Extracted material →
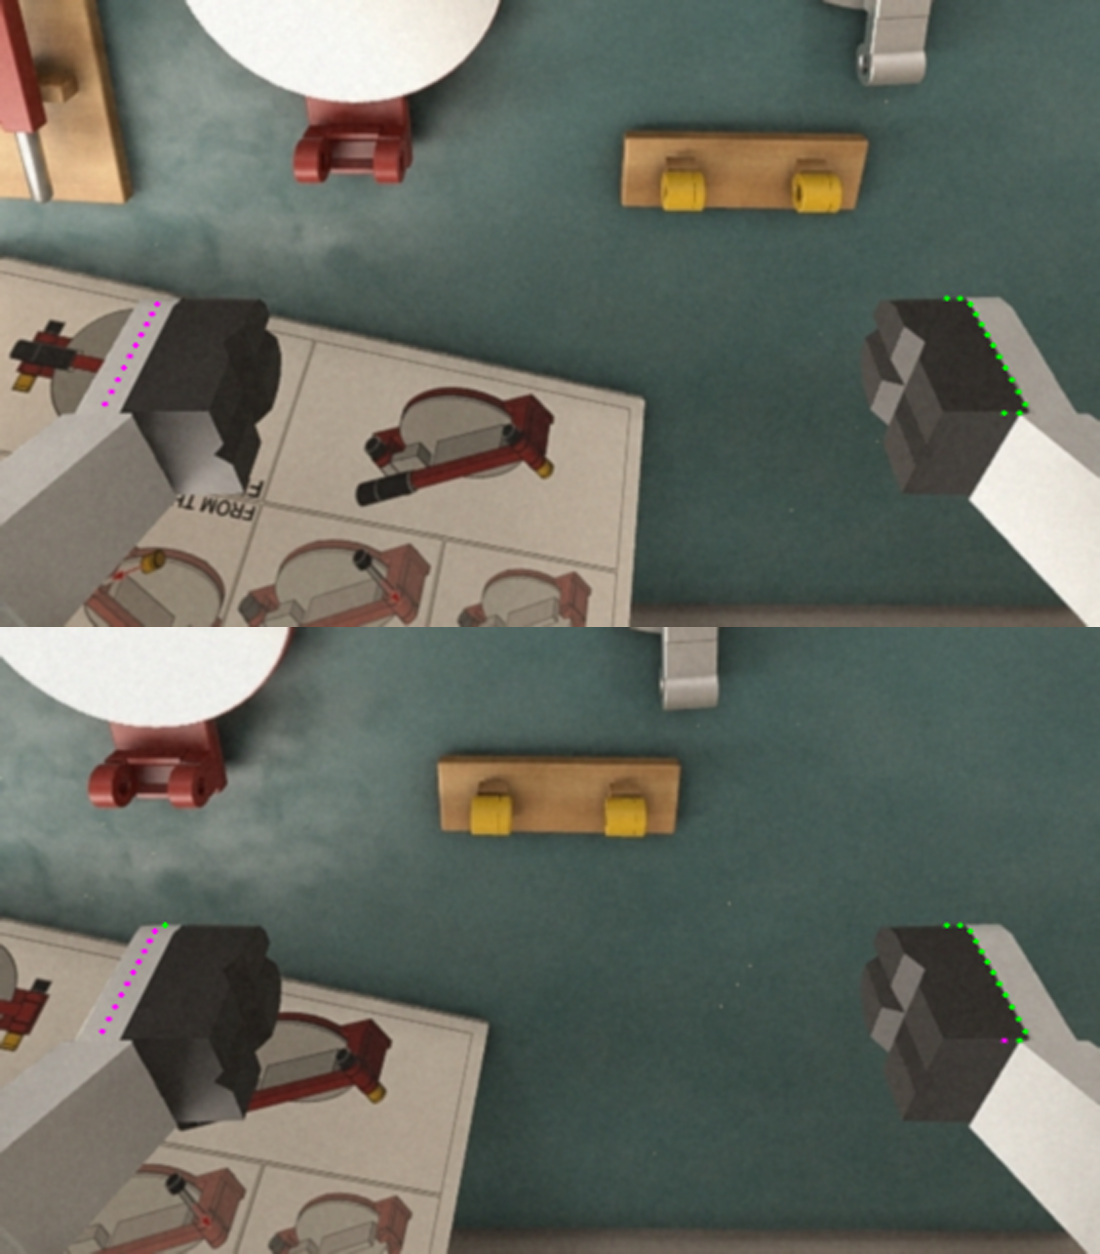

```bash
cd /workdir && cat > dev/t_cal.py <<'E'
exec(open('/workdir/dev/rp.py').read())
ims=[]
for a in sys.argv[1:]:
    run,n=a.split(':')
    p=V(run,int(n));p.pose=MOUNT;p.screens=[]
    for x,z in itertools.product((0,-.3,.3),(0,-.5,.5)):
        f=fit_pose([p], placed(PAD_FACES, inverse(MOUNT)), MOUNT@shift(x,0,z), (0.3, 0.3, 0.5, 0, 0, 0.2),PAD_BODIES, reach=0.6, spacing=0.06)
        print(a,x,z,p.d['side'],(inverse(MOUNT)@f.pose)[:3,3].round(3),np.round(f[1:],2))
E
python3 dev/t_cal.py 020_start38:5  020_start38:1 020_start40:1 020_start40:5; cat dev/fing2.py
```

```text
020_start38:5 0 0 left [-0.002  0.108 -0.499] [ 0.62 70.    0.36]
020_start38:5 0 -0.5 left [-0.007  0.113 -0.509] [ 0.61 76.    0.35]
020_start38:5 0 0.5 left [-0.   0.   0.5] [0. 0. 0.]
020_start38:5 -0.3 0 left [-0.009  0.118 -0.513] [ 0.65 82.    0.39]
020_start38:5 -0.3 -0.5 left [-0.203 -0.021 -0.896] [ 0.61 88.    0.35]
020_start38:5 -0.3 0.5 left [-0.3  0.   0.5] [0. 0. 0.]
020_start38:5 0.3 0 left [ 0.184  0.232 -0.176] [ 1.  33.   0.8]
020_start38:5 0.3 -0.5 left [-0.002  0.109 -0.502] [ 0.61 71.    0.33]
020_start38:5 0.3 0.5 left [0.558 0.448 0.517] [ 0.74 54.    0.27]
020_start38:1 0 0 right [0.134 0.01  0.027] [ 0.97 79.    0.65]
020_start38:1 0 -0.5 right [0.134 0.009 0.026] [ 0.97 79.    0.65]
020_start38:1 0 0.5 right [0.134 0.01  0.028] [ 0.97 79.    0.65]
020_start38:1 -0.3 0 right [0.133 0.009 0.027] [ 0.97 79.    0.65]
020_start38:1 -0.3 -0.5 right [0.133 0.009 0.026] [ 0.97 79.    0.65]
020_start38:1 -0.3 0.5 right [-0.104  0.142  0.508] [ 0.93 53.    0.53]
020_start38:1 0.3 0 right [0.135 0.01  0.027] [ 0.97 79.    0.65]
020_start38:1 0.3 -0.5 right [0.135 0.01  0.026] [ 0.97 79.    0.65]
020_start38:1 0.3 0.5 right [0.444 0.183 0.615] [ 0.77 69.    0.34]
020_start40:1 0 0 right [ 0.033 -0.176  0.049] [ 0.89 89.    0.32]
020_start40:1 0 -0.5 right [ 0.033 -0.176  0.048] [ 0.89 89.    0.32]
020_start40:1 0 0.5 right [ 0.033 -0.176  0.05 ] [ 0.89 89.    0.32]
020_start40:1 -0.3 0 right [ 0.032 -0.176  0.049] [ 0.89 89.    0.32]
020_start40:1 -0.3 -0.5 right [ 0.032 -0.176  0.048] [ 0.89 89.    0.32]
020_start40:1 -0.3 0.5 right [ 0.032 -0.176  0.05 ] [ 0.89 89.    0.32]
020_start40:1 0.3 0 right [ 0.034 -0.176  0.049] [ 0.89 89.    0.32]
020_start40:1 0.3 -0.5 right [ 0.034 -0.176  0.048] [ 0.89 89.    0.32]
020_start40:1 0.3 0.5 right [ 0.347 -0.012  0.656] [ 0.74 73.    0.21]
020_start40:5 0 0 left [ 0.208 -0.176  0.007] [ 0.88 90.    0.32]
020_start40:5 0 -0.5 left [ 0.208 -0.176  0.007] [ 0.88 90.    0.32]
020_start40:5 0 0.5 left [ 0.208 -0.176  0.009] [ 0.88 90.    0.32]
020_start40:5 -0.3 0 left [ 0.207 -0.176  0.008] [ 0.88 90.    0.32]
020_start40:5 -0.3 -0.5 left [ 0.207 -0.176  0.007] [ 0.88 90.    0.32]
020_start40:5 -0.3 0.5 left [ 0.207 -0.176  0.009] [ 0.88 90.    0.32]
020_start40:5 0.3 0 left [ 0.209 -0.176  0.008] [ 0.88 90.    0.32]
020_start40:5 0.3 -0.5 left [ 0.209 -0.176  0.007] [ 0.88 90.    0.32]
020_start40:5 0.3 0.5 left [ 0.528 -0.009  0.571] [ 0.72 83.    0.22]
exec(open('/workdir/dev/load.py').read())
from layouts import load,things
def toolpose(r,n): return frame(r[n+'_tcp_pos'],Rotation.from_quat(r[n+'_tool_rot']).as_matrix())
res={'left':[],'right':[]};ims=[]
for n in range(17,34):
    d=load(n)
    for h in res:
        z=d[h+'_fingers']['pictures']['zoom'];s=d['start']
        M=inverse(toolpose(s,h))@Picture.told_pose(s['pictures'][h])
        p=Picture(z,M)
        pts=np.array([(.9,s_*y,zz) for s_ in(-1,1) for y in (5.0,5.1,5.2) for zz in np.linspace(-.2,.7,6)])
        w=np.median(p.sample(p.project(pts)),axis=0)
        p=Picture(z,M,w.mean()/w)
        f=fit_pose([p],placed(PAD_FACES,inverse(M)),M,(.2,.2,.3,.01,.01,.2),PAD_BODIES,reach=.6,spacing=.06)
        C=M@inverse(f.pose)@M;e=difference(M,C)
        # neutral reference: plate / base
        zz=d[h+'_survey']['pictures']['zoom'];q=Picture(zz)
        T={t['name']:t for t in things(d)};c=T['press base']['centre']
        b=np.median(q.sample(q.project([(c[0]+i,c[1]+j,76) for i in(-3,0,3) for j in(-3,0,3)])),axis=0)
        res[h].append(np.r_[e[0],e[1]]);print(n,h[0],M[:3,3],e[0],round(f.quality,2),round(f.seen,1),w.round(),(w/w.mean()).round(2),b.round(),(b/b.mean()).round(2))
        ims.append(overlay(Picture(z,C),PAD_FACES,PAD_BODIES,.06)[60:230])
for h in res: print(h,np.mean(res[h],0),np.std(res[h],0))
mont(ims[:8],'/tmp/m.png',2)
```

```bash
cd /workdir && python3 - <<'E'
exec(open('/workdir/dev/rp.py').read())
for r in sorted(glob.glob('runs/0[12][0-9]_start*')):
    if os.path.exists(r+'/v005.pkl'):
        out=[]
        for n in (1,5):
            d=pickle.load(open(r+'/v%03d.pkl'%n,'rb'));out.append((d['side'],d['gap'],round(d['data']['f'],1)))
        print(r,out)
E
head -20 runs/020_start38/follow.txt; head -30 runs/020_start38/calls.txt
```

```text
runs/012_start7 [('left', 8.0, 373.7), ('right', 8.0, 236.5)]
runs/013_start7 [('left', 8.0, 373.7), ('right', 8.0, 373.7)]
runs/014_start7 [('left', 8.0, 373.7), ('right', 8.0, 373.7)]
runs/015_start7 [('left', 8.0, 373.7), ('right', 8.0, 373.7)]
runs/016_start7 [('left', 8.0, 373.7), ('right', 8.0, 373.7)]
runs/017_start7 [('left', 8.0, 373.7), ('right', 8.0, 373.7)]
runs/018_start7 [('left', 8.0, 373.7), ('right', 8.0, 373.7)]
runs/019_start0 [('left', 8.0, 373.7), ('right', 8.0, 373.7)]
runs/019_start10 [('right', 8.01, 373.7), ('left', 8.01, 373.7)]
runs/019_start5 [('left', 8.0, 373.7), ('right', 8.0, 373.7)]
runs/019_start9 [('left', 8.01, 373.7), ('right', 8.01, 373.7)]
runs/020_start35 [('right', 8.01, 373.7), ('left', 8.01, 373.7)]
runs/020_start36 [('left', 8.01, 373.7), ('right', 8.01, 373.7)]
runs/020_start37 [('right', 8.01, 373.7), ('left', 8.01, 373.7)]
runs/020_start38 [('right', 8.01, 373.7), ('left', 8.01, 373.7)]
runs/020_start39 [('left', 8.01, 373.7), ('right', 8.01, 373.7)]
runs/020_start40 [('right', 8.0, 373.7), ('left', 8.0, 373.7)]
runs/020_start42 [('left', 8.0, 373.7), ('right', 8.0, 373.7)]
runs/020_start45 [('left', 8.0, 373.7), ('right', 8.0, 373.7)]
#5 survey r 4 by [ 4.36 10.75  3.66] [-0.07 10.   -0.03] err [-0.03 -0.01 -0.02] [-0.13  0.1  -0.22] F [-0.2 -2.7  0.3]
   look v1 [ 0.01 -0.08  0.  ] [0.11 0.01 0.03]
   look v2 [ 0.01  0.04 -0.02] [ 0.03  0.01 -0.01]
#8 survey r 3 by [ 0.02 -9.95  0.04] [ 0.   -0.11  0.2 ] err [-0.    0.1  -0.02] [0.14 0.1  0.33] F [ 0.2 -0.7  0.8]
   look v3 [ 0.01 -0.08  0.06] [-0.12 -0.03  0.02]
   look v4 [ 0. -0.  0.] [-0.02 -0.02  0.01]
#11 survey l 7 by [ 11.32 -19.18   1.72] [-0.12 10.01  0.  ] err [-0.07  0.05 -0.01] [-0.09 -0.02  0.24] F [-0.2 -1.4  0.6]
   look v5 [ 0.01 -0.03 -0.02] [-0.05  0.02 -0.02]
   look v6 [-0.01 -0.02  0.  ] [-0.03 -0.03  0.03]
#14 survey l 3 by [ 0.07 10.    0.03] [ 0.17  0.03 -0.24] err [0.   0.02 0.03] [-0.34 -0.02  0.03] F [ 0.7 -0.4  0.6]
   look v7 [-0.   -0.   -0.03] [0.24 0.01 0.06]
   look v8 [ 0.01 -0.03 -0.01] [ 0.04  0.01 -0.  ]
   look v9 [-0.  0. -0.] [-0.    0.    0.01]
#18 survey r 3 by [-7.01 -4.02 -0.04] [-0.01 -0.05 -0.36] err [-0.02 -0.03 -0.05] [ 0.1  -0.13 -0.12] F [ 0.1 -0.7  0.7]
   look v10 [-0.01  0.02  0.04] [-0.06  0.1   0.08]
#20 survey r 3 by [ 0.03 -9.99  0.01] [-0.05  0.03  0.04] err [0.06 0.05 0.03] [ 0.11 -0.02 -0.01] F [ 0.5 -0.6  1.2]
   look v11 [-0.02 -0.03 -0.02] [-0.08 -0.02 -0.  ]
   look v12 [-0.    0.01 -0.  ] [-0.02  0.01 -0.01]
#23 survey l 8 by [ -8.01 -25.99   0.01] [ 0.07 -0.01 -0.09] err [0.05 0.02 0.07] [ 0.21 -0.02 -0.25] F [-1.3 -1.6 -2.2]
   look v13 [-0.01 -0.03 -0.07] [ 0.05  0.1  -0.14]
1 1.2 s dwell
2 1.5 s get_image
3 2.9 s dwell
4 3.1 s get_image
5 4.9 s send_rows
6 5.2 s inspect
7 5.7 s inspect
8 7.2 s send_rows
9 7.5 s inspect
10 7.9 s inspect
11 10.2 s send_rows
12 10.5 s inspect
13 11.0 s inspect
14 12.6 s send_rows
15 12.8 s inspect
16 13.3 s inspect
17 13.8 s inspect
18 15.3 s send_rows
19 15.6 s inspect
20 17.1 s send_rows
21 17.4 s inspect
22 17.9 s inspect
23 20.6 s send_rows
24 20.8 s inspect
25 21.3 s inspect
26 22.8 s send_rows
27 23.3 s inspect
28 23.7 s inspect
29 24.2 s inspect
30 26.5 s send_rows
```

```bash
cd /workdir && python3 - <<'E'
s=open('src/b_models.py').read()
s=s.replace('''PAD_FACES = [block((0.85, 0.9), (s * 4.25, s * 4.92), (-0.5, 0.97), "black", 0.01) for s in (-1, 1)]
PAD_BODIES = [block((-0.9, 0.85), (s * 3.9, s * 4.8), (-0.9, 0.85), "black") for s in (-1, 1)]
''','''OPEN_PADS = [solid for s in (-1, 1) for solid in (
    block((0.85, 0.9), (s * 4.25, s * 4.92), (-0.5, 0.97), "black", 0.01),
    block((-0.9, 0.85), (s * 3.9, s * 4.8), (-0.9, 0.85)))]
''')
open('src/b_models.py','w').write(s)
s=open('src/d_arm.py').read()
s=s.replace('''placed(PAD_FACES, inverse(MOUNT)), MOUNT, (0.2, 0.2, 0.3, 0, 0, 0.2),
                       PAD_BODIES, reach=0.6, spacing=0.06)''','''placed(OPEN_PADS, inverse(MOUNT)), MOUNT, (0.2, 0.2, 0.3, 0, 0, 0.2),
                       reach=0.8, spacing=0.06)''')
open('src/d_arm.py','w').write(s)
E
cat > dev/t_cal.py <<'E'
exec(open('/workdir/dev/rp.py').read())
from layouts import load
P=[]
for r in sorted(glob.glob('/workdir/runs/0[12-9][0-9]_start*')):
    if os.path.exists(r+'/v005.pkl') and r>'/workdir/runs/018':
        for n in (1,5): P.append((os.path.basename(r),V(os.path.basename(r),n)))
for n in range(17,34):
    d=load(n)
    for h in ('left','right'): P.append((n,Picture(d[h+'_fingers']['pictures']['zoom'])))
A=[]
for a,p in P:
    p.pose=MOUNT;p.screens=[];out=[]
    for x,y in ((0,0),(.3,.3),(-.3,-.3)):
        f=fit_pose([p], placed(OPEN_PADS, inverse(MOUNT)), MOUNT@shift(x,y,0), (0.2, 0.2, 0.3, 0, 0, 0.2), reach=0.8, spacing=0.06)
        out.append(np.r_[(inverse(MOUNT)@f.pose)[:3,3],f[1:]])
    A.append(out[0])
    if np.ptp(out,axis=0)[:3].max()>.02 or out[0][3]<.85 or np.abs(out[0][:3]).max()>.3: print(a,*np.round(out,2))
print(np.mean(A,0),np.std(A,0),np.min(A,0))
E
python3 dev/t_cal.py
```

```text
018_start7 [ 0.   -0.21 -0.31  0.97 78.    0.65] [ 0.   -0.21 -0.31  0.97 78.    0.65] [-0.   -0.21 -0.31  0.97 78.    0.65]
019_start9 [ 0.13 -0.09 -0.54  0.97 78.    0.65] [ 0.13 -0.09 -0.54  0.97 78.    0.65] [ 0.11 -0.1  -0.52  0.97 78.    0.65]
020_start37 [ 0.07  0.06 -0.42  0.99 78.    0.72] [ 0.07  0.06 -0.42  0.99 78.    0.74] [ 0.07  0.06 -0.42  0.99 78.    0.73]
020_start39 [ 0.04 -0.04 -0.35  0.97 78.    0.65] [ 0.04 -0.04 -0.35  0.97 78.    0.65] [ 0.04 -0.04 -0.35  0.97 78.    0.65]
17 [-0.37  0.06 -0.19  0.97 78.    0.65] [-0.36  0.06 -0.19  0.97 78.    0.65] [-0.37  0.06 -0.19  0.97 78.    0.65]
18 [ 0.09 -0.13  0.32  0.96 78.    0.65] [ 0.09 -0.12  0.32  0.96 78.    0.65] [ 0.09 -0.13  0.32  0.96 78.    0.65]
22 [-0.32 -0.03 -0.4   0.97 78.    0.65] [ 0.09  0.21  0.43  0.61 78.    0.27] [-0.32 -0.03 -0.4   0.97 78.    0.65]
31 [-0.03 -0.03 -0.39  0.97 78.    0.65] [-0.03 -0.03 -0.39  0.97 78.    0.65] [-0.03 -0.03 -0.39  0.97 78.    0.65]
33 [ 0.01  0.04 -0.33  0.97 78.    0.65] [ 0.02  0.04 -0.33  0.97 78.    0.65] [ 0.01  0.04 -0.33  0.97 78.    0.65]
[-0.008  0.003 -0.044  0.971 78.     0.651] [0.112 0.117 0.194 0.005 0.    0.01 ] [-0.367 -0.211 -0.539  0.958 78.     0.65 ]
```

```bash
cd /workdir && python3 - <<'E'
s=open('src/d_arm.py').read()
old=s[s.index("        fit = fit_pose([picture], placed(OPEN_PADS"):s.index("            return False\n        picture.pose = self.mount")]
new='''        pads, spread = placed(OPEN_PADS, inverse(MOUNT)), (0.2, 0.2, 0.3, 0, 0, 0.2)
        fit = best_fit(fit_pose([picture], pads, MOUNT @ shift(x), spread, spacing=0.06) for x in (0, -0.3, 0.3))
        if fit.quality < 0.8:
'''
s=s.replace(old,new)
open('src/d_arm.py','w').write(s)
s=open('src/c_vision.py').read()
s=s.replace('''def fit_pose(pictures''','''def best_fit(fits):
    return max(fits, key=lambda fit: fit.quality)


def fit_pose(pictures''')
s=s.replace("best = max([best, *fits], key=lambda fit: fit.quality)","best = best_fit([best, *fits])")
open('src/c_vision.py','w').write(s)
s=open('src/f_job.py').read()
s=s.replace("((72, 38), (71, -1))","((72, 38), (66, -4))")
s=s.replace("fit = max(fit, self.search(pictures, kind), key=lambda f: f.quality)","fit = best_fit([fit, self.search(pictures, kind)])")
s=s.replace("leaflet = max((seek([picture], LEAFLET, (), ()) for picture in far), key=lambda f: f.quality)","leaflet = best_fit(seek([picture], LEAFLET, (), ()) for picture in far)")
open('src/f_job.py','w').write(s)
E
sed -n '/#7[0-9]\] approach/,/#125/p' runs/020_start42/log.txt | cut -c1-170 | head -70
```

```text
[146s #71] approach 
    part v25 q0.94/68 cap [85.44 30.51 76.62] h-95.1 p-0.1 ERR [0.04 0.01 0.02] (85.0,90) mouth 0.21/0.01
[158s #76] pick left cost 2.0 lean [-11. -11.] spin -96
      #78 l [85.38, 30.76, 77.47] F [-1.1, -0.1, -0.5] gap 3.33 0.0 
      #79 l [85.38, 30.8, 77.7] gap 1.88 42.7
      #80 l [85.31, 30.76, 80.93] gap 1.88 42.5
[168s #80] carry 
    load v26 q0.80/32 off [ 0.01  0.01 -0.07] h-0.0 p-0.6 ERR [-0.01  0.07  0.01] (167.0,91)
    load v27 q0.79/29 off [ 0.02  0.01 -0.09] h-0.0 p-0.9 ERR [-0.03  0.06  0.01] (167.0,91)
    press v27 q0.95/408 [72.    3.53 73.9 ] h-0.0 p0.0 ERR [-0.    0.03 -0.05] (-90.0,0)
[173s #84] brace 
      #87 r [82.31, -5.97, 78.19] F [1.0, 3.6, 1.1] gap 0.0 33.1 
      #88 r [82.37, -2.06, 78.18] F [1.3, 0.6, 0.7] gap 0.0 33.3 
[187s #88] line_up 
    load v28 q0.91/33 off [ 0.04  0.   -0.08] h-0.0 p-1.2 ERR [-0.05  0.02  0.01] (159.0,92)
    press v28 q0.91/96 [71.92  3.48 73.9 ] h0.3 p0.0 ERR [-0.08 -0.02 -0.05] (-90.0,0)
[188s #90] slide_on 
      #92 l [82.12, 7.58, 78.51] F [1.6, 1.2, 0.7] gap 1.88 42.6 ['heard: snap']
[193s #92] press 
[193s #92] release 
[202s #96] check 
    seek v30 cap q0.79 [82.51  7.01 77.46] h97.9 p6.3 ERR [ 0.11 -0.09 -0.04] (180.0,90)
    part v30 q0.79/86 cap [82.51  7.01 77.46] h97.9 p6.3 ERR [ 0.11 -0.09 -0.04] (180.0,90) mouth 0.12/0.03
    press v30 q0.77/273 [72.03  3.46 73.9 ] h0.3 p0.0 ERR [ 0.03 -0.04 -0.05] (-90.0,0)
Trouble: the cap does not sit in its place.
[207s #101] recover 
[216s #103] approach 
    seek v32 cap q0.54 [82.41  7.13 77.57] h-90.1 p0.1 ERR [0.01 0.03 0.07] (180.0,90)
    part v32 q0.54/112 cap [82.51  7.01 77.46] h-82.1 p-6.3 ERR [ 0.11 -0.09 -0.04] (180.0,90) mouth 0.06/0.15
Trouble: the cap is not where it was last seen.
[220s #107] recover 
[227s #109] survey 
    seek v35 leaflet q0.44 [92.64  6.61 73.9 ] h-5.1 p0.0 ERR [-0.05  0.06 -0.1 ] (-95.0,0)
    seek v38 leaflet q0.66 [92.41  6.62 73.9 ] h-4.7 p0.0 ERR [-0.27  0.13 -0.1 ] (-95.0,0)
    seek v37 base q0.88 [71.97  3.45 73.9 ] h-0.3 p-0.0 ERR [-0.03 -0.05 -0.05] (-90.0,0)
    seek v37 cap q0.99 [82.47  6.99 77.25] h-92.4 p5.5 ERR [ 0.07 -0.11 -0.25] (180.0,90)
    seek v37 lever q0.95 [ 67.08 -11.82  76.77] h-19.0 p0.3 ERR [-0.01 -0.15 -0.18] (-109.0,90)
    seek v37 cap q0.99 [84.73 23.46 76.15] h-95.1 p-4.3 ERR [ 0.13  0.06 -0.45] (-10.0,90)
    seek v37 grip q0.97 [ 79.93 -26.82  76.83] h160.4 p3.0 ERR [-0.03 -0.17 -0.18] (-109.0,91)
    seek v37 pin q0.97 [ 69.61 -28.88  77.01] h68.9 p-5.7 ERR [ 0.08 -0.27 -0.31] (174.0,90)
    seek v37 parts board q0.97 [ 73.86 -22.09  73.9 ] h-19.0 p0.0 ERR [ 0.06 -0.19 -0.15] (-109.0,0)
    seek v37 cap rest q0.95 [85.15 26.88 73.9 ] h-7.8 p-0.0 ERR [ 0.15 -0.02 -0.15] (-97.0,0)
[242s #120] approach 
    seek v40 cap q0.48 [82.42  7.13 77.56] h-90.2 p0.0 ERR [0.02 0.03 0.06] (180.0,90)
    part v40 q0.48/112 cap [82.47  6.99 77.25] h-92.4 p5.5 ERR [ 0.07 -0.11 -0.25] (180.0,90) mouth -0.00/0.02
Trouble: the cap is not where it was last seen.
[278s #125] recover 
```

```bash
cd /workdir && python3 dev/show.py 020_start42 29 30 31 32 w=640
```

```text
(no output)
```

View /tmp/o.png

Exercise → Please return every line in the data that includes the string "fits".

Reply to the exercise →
s=s.replace('''def fit_pose(pictures''','''def best_fit(fits):
    return max(fits, key=lambda fit: fit.quality)
s=s.replace("best = max([best, *fits], key=lambda fit: fit.quality)","best = best_fit([best, *fits])")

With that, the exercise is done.